La loi Big Brother en gestation

Selon Le Figaro, la ministre de l'Ordre et de la Sécurité intérieurs devrait bientôt proposée une loi Big Brother. Le vieux rêve du capitalisme triomphant (sécurité des biens et contrôle des individus) est en passe de se réaliser au vu et au su de tous.

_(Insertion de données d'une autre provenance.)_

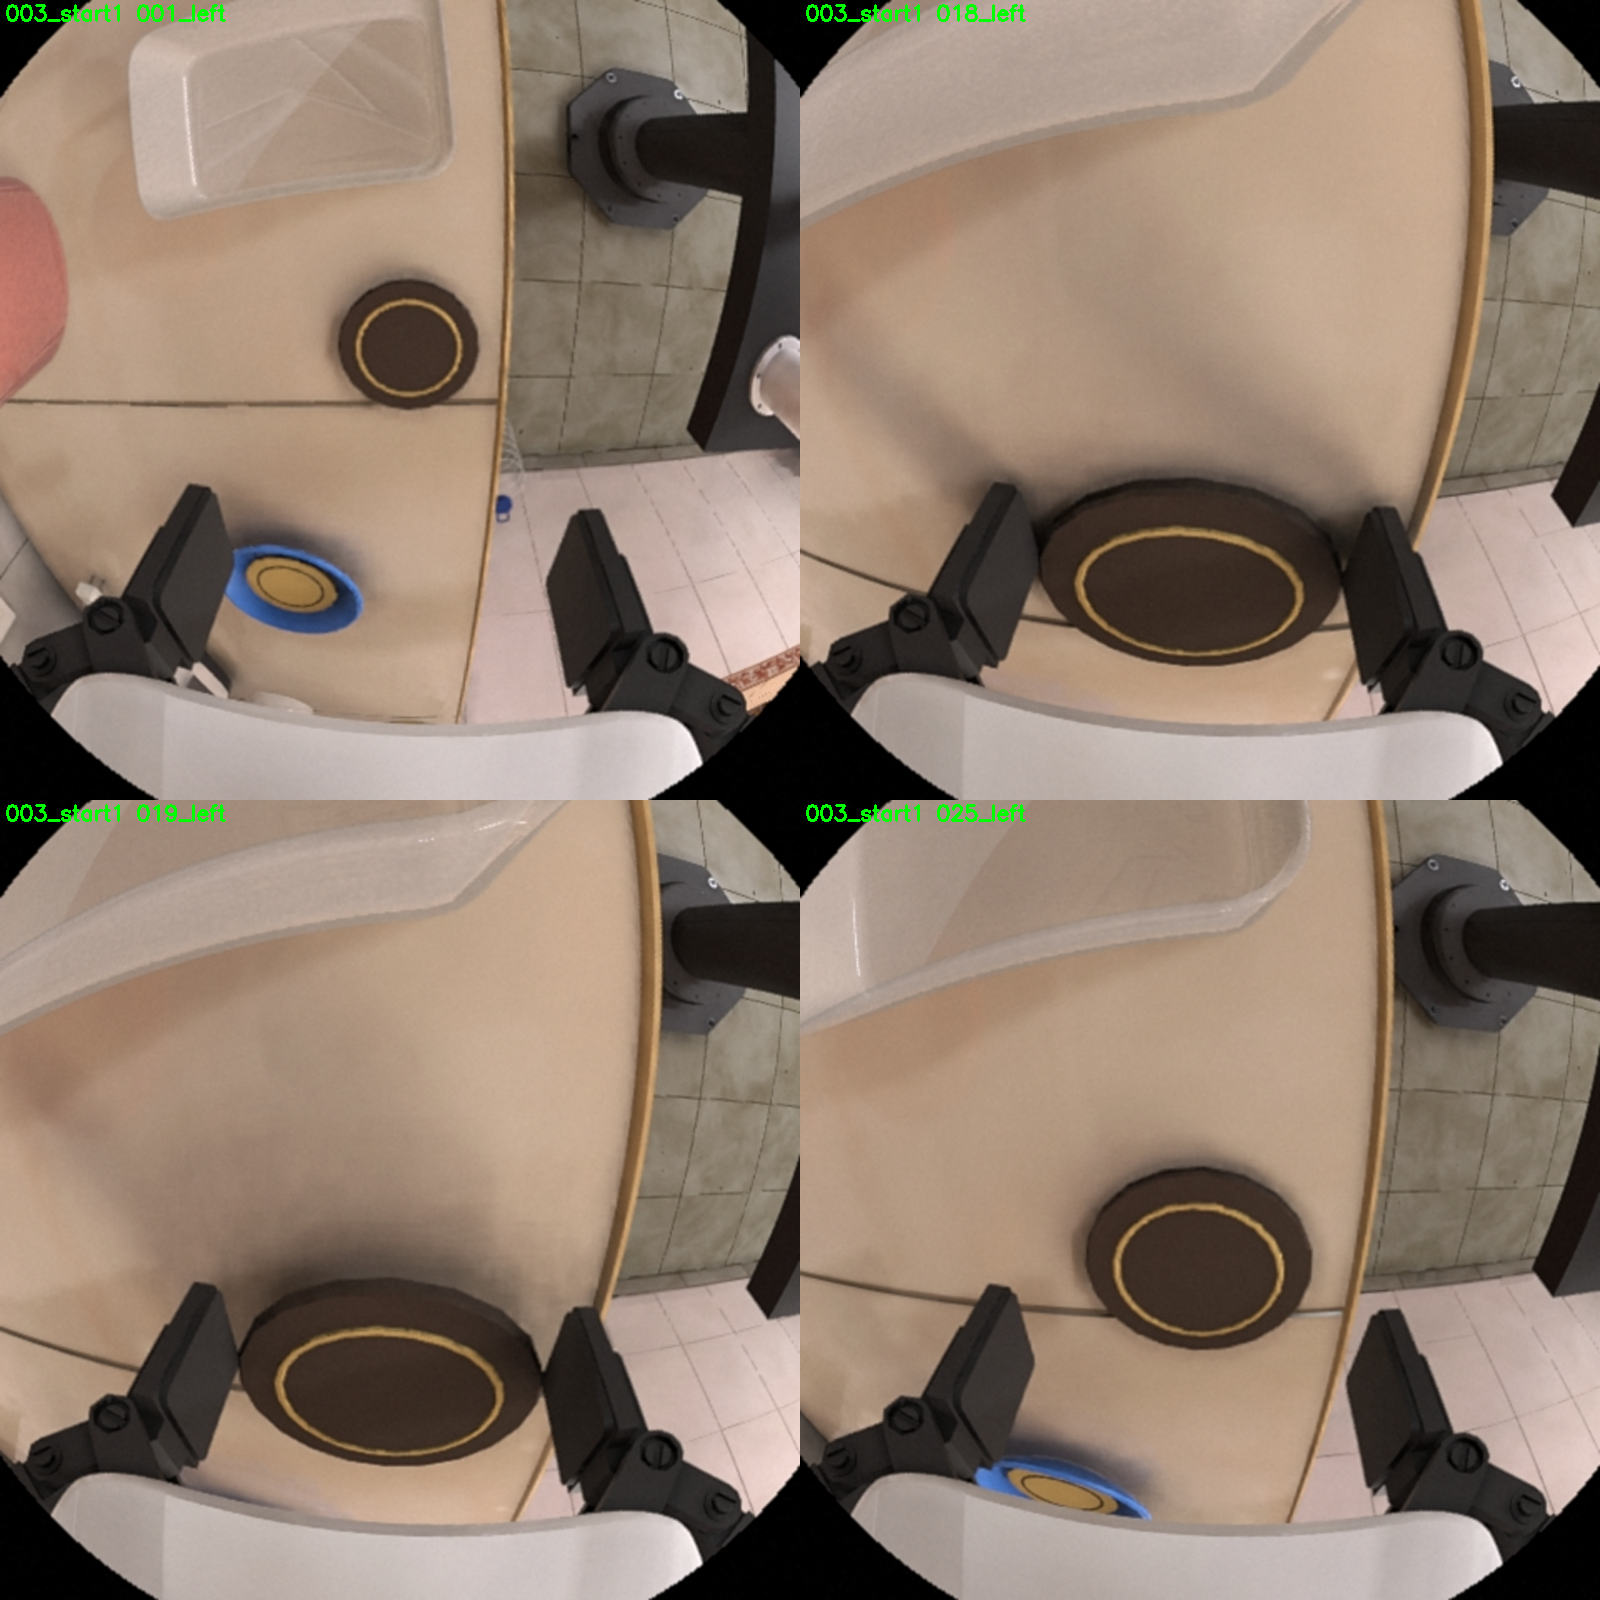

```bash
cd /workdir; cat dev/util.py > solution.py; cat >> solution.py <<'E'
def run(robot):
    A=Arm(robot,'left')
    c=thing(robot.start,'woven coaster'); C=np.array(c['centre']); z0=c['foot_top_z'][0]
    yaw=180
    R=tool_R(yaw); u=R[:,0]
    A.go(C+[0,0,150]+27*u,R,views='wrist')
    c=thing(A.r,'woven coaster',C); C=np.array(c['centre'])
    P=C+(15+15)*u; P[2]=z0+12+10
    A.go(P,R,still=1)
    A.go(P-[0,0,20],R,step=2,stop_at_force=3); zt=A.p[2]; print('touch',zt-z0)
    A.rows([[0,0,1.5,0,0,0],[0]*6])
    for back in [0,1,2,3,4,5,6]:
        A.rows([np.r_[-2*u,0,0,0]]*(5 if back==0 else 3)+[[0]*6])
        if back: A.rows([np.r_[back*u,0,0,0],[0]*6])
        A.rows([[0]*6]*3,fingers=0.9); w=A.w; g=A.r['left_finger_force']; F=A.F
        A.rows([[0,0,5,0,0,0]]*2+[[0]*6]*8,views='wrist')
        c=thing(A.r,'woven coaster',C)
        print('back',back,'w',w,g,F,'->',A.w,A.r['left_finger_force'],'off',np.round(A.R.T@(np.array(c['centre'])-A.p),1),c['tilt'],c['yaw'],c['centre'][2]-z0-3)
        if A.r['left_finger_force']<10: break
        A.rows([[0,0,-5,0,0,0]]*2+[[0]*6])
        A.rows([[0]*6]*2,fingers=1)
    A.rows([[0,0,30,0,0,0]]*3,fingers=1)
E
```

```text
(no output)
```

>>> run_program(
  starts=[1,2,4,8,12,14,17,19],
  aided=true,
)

Cette "loi d’orientation et de programmation pour la sécurité intérieure" (Lopsi 2) envisage très concrètement le droit pour les services de l'Ordre et de la Sécurité intérieurs de placer sur les ordinateurs privés des particuliers et des entreprises des clés de connexion, et même d’installer à distances des logiciels pirates.
Certes, ce droit Big Brother ne serait utilisé que dans des affaires graves (terrorisme, pédophilie, etc.). Reste que la présomption de terrorisme, par exemple, ne mange pas de pain pour la police et peut toujours être invoquée après fabrication de toutes pièces d'un dossier bien senti. On a déjà vu ça...
Certes, cela se ferait sous contrôle de la justice (juge d'instruction). Reste que la reprise en main de l'appareil judiciaire par le gouvernement de l'Ordre et de la Sécurité intérieurs est flagrante. Je vous en parlais très récemment... et nous en reparlerons.